I have a secret weapon no one else had. My wife was a staffer, a lawyer for the House Judiciary Committee. So for two years of my life, in our house it was "Take Your Husband To Work Day."

Literally, that's what she did. I went to work with her. Our Congressman let me sit in on meetings. I went to hearings; I went to mark-ups. All that stuff you see in the book is real. Why? Because I saw it.

There's a page in the book where a Senator takes out a handkerchief to wipe his forehead, and he winds up pulling out a pair of women's panties instead. And wipes his forehead with that. I didn't make that up. That's a real story that's pretty well-known - among staffers.

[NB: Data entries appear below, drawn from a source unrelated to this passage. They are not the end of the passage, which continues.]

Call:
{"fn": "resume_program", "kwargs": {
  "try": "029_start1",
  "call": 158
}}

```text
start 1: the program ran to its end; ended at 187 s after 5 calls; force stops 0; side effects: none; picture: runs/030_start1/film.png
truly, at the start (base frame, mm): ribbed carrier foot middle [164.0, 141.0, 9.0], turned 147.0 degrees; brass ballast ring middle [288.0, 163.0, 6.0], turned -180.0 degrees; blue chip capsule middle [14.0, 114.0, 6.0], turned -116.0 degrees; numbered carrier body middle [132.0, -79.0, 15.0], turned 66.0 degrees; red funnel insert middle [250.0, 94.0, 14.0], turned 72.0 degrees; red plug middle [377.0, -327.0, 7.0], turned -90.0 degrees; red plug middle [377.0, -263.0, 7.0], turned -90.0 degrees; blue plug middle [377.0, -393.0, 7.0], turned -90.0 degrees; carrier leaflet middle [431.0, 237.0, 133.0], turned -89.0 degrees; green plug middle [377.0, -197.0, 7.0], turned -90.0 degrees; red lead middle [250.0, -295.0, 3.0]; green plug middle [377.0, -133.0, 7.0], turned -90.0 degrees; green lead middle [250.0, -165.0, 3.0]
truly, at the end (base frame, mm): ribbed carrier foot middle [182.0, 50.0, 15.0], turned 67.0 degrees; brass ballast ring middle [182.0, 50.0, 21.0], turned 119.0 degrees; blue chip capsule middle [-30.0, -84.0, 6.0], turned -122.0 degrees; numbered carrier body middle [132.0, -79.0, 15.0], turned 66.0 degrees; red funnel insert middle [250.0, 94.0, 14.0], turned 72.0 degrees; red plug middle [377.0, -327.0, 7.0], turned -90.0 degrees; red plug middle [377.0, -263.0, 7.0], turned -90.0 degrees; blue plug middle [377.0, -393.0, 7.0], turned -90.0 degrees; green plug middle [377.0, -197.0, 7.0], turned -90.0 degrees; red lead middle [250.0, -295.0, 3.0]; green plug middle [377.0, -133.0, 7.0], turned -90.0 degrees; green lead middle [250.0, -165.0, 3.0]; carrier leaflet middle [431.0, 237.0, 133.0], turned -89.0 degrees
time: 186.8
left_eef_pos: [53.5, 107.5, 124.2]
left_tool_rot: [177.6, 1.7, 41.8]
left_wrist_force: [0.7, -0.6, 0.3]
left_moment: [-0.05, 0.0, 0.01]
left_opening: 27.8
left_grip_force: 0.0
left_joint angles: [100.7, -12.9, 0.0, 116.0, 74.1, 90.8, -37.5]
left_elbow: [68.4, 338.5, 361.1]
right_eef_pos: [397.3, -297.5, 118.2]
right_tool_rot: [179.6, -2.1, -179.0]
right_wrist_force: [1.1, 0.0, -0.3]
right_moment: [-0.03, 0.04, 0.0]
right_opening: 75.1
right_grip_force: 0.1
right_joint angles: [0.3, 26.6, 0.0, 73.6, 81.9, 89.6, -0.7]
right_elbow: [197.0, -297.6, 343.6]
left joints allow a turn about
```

Someone told me about it and I put it in the book. The Senator who uses the words "Great Americans" as a code for big donors, that's a real Congressman who does that. His staffer gave it to me.

There is a real Zero Game being played. All these staffers are screwing over their bosses by giving me the information. I'm getting phone calls from people laughing that it's in there. And the members and the Senators have no idea that it's there.

DM: On a scarier note about the book, there's mention in the press notes about a scientist clamming up on you once you got too close to the possibilities.

BM: The book establishes this connection between neutrinos and plutonium. When I started researching how you can make plutonium and all these things, my source at one of the government's top scientific institutions stopped returning my phone calls.

This is the guy that helped me find the connection in the first place.

Then a couple of weeks after that, I got a call that said, "take me out of your acknowledgments. Take my government organization out of your acknowledgments."

And that's when you have to start wondering, okay, what am I really talking about here? Have I gotten too close to something I shouldn't be talking about?

I spoke to a guy last week who used to imagine doomsday scenarios for the government. He'd basically work them out, figure them out so the government could figure out how to prevent them. I told him the ending of The Zero Game and he said I was totally on to something with that. They wouldn't know how to stop it. So it's a really good question.

Obviously, stranger things have started from fiction. Does that make you rest easy?

DM: Oh, yeah, I'm going to be able to sleep tonight.

BM: And there's a man sleeping under your pillow.